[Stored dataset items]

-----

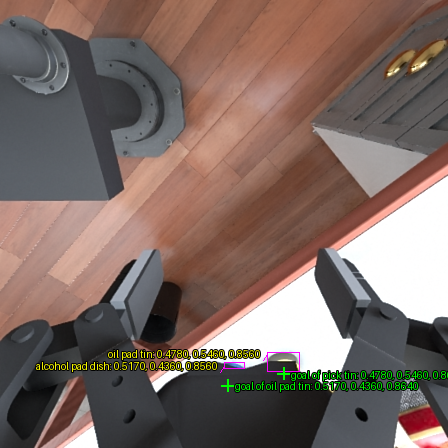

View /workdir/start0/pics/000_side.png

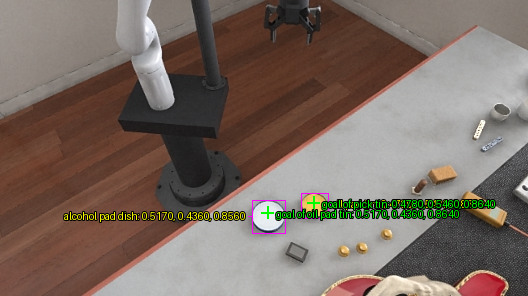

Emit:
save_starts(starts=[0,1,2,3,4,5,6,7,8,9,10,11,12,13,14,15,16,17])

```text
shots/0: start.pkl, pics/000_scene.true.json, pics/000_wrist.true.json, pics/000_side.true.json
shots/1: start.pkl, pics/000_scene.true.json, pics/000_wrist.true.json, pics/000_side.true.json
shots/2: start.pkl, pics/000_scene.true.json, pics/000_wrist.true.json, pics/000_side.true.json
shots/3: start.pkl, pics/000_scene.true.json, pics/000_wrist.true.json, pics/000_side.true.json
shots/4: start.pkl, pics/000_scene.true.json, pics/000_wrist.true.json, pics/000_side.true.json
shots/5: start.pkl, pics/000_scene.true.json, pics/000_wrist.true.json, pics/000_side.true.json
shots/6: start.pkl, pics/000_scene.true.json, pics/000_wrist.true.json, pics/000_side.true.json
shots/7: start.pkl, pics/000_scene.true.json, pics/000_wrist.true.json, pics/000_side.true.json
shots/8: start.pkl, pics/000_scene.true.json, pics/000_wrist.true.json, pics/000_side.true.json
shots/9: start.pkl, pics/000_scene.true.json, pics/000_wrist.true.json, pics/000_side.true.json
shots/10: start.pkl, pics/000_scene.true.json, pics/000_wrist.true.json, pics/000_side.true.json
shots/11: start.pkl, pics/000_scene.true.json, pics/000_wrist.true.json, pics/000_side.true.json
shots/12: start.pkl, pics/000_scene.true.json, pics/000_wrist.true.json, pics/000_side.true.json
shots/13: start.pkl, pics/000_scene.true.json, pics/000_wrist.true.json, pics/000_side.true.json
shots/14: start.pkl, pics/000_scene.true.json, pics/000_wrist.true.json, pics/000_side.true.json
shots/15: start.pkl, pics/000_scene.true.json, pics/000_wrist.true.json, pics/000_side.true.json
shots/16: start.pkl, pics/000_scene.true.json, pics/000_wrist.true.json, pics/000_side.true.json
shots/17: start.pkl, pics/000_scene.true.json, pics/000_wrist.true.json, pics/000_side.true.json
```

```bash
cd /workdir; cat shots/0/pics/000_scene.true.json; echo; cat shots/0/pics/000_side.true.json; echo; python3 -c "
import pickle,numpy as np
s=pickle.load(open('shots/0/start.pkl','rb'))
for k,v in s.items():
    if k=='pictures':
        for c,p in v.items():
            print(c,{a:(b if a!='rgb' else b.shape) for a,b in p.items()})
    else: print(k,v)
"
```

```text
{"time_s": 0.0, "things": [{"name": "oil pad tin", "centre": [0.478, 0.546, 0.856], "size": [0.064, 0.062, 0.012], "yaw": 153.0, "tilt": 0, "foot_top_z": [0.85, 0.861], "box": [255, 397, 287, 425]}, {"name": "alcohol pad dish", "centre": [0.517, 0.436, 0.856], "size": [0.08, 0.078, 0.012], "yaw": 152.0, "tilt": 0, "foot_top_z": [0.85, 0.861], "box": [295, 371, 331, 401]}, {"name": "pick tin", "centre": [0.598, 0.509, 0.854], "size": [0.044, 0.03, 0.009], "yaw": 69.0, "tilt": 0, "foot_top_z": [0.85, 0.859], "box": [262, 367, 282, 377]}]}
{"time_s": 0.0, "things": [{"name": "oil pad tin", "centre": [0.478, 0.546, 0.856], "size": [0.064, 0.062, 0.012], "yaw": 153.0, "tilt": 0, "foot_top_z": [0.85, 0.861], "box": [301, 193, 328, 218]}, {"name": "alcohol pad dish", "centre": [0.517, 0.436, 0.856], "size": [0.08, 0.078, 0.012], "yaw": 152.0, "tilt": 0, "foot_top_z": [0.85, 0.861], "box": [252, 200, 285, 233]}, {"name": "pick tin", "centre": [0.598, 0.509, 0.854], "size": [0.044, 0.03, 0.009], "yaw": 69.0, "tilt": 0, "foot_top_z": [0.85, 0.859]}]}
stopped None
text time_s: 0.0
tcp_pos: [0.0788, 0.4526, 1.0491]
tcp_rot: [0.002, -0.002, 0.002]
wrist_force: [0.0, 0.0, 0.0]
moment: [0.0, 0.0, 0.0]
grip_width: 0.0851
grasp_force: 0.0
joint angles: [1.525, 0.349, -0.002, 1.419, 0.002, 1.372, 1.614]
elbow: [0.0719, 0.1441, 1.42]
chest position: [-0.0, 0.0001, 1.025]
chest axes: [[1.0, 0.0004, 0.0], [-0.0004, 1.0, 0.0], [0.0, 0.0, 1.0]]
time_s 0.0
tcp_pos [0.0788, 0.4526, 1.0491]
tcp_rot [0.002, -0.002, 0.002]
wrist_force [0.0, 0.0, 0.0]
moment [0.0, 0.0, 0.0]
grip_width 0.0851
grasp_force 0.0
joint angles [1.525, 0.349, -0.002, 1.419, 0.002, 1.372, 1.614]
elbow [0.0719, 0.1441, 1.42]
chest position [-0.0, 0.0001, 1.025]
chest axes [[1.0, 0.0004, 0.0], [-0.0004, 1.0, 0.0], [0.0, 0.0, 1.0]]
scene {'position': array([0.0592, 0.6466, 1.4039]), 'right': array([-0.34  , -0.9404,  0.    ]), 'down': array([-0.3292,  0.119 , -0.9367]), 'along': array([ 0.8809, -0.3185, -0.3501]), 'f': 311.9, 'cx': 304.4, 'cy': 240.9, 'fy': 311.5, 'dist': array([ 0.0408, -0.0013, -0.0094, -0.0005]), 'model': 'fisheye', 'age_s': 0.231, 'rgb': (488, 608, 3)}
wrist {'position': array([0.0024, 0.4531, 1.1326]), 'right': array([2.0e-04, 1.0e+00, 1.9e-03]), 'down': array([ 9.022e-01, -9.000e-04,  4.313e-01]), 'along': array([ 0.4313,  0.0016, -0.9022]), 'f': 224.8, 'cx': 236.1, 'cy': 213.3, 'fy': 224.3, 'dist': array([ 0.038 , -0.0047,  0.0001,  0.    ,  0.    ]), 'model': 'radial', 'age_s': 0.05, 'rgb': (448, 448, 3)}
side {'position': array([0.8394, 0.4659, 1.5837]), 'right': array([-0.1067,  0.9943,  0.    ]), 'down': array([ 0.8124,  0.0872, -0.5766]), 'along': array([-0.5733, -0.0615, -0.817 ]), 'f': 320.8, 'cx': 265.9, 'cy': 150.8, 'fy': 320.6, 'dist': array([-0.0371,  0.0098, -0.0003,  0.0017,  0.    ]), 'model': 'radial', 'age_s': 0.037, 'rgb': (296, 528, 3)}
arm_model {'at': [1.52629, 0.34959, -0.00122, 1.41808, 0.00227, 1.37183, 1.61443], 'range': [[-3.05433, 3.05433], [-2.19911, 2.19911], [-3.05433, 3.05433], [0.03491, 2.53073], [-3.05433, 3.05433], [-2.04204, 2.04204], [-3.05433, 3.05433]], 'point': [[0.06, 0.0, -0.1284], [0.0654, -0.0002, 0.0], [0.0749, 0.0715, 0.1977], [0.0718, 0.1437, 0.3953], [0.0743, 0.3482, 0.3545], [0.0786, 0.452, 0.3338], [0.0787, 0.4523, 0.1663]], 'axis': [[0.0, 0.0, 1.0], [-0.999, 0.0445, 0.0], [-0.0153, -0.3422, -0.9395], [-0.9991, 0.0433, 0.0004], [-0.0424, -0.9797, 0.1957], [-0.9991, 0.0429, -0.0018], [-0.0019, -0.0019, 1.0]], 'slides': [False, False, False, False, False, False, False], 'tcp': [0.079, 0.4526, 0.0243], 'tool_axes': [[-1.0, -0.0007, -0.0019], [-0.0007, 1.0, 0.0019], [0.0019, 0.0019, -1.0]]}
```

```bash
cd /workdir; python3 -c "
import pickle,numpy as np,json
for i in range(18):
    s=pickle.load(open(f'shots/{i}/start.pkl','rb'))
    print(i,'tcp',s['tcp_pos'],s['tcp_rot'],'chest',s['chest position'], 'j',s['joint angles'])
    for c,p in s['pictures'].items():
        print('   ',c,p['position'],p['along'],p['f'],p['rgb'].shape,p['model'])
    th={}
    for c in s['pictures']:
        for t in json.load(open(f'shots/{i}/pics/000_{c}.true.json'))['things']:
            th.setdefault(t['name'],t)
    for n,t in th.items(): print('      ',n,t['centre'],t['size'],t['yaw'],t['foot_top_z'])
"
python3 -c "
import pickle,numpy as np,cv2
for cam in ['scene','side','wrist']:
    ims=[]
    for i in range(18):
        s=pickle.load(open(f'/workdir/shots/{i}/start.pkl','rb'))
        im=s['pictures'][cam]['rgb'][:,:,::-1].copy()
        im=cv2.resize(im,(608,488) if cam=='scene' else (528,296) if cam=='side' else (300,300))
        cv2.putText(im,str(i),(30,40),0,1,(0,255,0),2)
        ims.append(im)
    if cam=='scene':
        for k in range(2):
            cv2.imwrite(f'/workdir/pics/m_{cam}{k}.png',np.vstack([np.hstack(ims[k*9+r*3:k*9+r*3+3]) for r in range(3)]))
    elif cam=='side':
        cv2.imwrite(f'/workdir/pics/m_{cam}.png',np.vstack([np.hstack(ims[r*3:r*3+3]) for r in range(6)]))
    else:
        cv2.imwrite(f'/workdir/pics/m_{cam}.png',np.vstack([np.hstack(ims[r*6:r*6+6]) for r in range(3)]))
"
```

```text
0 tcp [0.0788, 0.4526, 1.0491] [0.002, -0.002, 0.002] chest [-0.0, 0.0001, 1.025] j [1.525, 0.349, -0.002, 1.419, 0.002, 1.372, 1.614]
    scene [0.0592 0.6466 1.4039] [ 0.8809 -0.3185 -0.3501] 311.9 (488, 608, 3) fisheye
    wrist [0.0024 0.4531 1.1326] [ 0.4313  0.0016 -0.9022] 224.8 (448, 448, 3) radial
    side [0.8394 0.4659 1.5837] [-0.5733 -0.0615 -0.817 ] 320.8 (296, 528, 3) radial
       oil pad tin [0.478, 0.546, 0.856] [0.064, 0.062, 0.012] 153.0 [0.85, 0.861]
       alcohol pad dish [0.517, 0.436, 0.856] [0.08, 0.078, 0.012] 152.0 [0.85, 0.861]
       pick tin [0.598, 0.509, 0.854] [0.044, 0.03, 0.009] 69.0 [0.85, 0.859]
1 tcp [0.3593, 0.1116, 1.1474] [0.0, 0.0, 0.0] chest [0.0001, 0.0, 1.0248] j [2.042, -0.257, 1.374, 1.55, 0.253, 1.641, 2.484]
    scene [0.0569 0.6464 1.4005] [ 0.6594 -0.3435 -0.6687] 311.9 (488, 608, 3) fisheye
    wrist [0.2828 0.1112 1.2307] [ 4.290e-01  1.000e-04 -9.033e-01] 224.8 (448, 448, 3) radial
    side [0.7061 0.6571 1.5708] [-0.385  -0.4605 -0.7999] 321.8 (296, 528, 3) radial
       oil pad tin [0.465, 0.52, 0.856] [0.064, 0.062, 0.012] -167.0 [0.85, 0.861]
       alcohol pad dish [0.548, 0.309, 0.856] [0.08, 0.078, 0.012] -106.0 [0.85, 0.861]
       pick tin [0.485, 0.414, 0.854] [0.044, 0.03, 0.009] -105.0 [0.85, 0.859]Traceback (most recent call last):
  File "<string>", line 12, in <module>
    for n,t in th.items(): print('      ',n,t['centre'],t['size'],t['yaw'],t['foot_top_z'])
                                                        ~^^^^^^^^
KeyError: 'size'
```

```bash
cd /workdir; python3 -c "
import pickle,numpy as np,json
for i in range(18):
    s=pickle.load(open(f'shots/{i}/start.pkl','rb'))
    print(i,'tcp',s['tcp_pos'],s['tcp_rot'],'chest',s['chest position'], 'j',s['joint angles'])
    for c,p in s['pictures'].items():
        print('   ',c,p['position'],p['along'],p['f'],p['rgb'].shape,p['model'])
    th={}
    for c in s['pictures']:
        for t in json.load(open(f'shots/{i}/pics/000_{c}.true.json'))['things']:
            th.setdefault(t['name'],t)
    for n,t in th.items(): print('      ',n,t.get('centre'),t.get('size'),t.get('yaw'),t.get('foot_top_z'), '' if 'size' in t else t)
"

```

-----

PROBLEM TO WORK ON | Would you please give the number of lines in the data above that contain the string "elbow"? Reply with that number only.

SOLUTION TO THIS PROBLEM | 2